Пить ей категорически запретили, и она с этим справилась на удивление легко, наверное потому, что после больницы как-то успокоилась, смирилась с жизнью и перестала с ней воевать. С Иваном было сложнее. Она таскала мужа по докторам, экстрасенсам и разным шарлатанам в надежде найти способ, чтоб отвратить его от пьянства. Купила ему дефицитного «жигуля», и Иван, обрадовавшись, часами возился в гараже с красивой игрушкой и почти забросил бутылку.
Как-то они ехали в Москву на своей синей «девятке», Иван вдруг побледнел, схватился за сердце, задвигал губами, пытаясь вдохнуть воздух, и повалился головой на руль.

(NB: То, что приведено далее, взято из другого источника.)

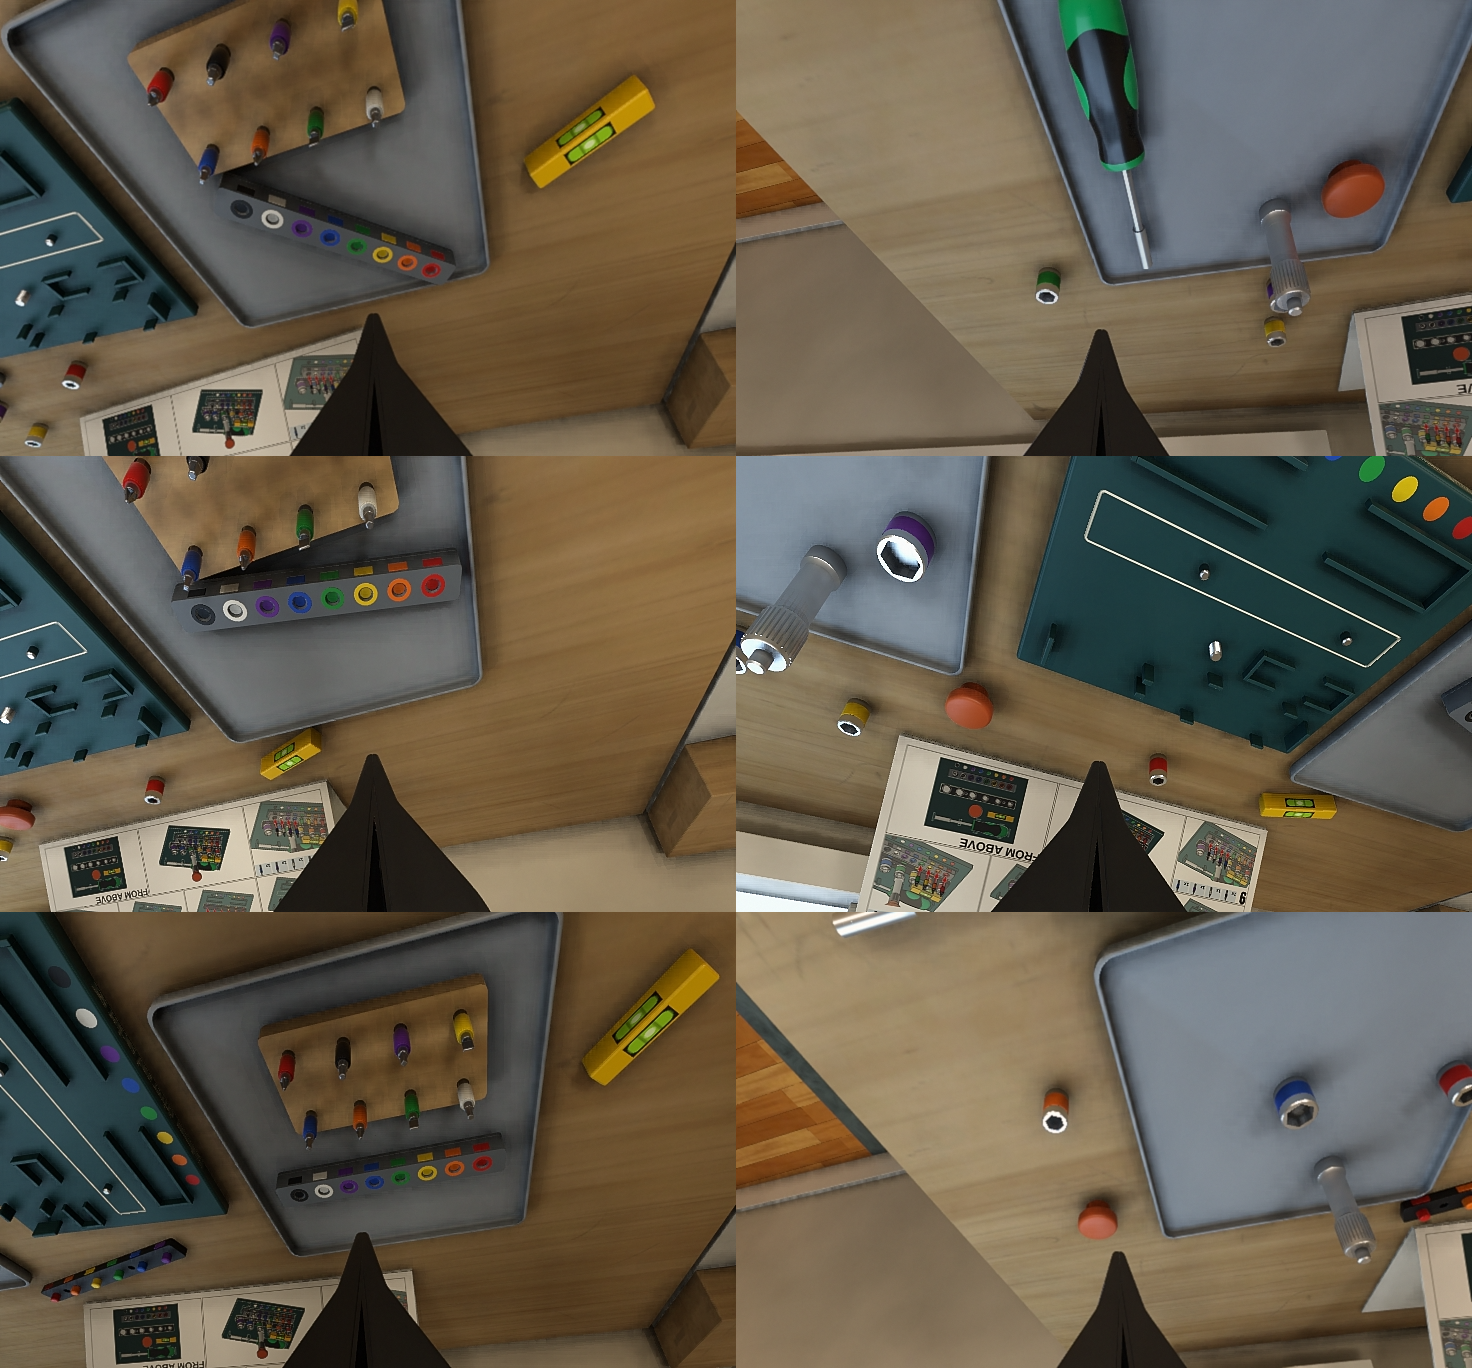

Зинка испугалась, кое-как затормозила, завернула машину на обочину и осторожно положила мужа на сидение. Она чувствовала себя беспомощной, и обратиться за помощью было не к кому: утренняя дорога как на грех была пустынной. Она тормошила мужа, но он был неподвижен. Тогда, испугавшись до замирания сердца, Зинка заорала дурным голосом. Иван открыл глаза, посмотрел на нее прояснившимся, пронзительным взглядом и сказал тихо, с придыханием:
– Ты украла мою жизнь…
Зинка дернулась, как от удара, и двумя руками зажала рот, давя рвущийся наружу крик.
Он с трудом вдохнул воздух и непослушными синеющими губами чуть слышно добавил:
– Я… я тебя прощаю: ты и себя наказала.
Иван захрипел, дернулся всем телом и затих. Лицо его стало спокойным, умиротворенным, морщины разгладились. Зинка сползла на землю и зарыдала горько и безутешно, оплакивая его и свою непутевые жизни.
Если хоть одна из читательниц задумается над этим и не побежит к очередной «ясновидящей», «потомственной колдунье» и пр. с требованием: «Хочу! Приворожи! Сделай по-моему!», – я буду счастлива, и буду считать, что эта книга написана не зря.
Правда о Родовом проклятии и Венце безбрачия
Сегодня столько информации про магию – реальную и придуманную!.. Многие стали всего бояться: и это магия, и это – просто магиофобия какая-то.
Приходят и сразу свой «диагноз» озвучивают: «У меня – порча», «У меня – сглаз», «У меня – венец безбрачия и родовое проклятие»…
Я смотрю: иногда кроме пустых страхов и нет нечего, иногда – все не так страшно, как человеку кажется, а иногда – но это, поверьте, бывает не так уж часто – и вправду магическое вмешательство, которое идет из прошлого и коверкает судьбы не одного поколения.